Verzweifelt suchen Politiker aller Lager ein Rezept gegen die steigenden Krankenkassen-Prämien. Mit einem radikalen Vorschlag warten nun zwei Zuger SVP-Politiker auf: Die Kantonsräte Manuel Brandenberg und Philip C. Brunner wollen, dass das Krankenkassen-Obligatorium in der Schweiz aufgehoben wird.
Sie fordern, dass der Kanton Zug eine entsprechende Standesinitiative einreicht. «Die Krankenkassenprämien haben sich seit der Einführung des Krankenkassenobligatoriums 1996 in etwa verdoppelt», schreiben die Politiker in ihrem Vorstoss.
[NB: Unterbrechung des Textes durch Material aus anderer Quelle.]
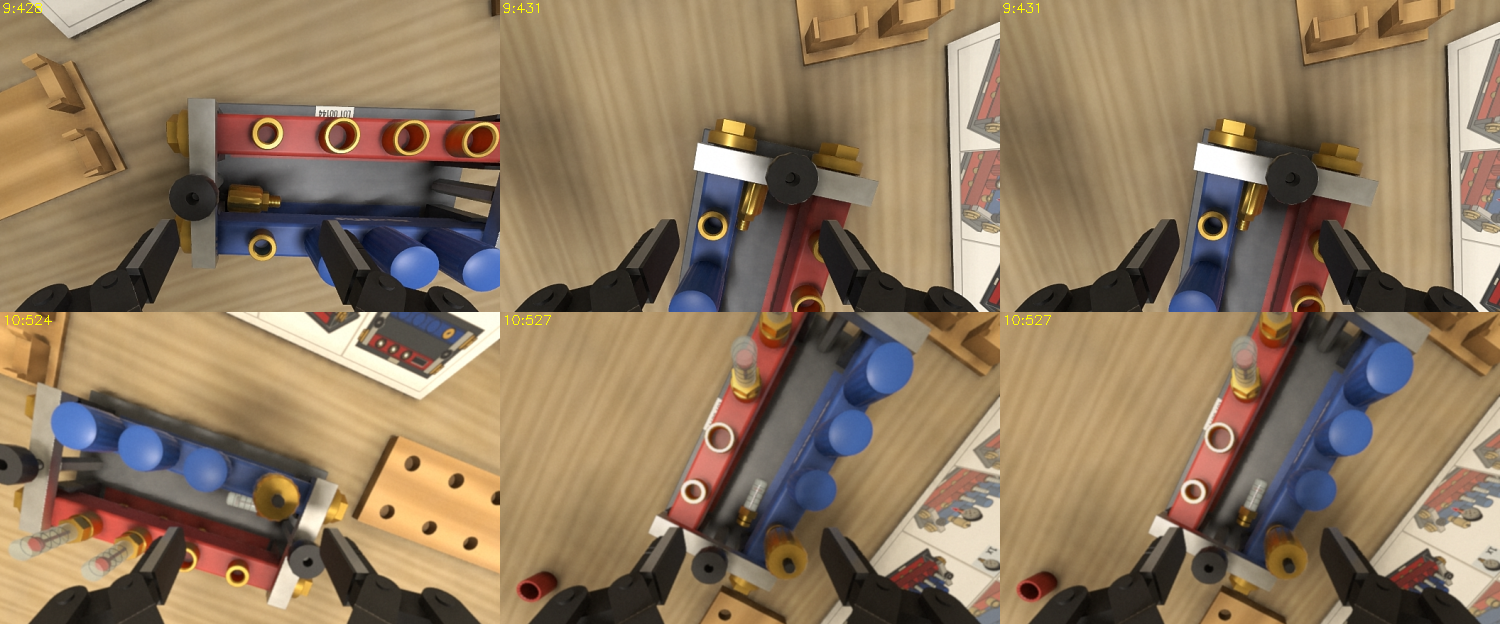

Leider sei es ein Tabu, nur schon über eine Aufhebung des «Versicherungszwanges» zu sprechen.
«Dabei liegt es auf der Hand: wo eine obligatorische Versicherung besteht, wird sie benutzt und – leider auch – ausgenutzt», so die Politiker. Sie versprechen, eine Aufhebung des Obligatoriums werde eine «spürbare Entlastung bei den Kosten im Gesundheitswesen und für die Prämienzahler bewirken».
Support erhalten die beiden Zuger Kantonsräte von ihrem Parteikollegen Thomas de Courten, der die Gesundheitskommission des Nationalrats präsidiert. Bereits vor einem Jahr hatte er den Bundesrat dazu aufgefordert, über eine Lockerung des Krankenversicherungsobligatoriums nachzudenken.
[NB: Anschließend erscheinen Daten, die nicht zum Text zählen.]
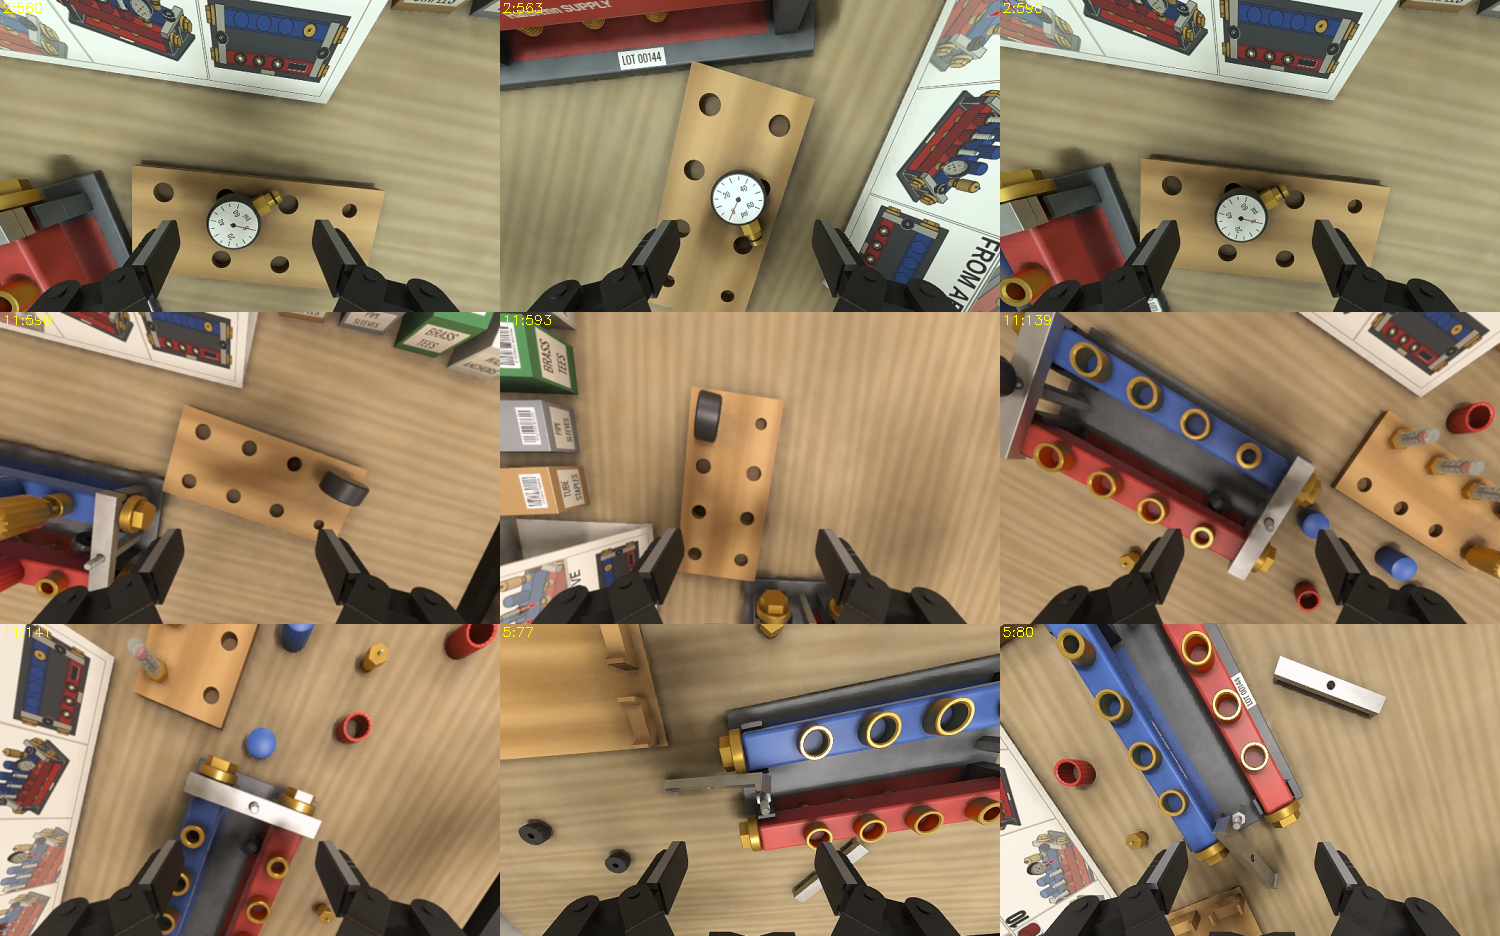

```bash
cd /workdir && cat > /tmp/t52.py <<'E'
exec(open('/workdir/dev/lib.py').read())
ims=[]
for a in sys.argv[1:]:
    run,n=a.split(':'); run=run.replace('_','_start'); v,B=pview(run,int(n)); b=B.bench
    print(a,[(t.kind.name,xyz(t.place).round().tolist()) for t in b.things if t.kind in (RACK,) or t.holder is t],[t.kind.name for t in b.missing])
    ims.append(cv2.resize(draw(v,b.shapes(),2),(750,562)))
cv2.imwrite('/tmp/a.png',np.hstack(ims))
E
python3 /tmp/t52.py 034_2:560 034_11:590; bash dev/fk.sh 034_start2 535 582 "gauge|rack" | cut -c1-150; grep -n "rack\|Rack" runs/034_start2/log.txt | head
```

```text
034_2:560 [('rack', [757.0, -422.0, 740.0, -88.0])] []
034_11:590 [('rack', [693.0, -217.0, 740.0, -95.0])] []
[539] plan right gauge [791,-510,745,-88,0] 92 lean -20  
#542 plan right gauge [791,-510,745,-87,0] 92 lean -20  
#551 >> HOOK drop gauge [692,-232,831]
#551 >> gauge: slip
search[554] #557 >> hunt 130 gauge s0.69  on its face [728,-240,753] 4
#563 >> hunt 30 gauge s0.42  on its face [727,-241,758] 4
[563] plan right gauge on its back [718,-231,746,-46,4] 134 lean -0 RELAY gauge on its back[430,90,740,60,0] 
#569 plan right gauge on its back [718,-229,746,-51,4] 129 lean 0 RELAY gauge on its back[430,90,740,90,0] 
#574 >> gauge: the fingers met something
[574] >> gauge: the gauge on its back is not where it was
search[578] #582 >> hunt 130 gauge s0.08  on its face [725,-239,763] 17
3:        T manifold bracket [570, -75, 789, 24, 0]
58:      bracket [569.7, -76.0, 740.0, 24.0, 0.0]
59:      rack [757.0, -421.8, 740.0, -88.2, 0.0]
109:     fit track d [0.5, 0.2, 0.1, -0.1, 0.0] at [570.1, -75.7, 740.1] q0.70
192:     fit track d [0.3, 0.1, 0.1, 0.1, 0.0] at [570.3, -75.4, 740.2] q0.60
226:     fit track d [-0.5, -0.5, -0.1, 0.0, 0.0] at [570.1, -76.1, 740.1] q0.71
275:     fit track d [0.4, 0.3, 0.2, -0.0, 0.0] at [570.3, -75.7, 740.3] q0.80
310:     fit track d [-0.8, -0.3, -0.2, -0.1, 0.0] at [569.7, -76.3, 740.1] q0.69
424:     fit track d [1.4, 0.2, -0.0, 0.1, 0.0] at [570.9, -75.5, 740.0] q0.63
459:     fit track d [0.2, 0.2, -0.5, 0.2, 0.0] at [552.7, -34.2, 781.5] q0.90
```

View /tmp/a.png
«Jedes staatliche Obligatorium gilt es hin und wieder zu hinterfragen», so de Courten zu watson. Deshalb begrüsse er den Vorstoss aus dem Kanton Zug. Der Baselbieter Betriebsökonom geht zwar nicht davon aus, dass das Anliegen aktuell in National- und Ständerat mehrheitsfähig wäre. «Es wäre aber bereits viel erreicht, wenn wir den ausgebauten Leistungskatalog in der Grundversicherung auf das absolut Notwendige herunterfahren könnten.»
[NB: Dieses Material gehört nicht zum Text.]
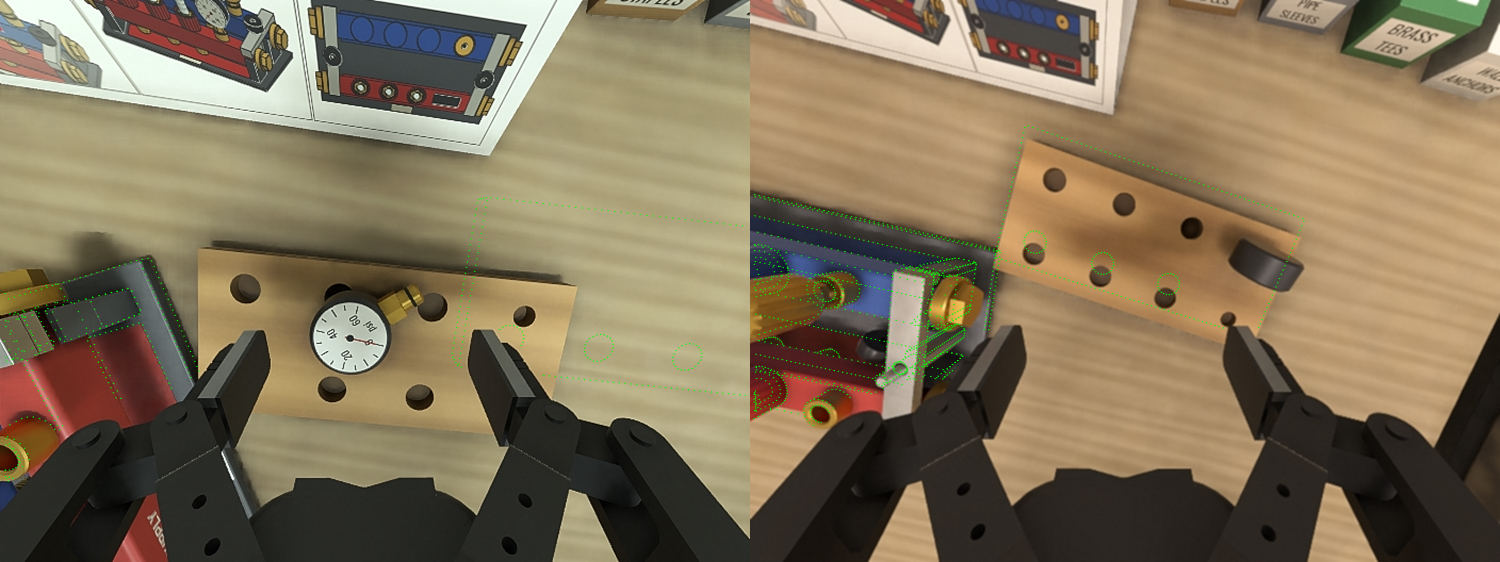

«Lifestyle-Behandlungen» wie das Entfernen von Krampfadern gehörten nicht durch die Allgemeinheit finanziert, findet de Courten. «Heute ist das Motto vieler Versicherten: ‹Jetzt habe ich schon so viel bezahlt, dann kann ich auch etwas krank sein dafür.›»
Kein Verständnis für die Forderung hat SP-Nationalrätin Barbara Gysi. Sie betont: «Das Krankenkassen-Obligatorium ist eine grosse sozialpolitische Errungenschaft.» Die St. Gallerin befürchtet, dass eine Abschaffung zu ähnlichen Zuständen führen würde, wie sie aktuell in den USA herrschen. «Es gäbe Menschen, die sich nicht mehr behandeln lassen könnten, wenn sie krank sind, oder die dafür horrende Schulden auf sich laden müssten.»
Dass der Vorschlag ausgerechnet aus Zug kommt, stehe sinnbildlich für die Mentalität in dem Kanton. «Man senkt die Steuern für die Reichen, macht Steuergeschenke an Firmen – und lässt die Bedürfnisse der Schwächsten dabei ausser Acht.»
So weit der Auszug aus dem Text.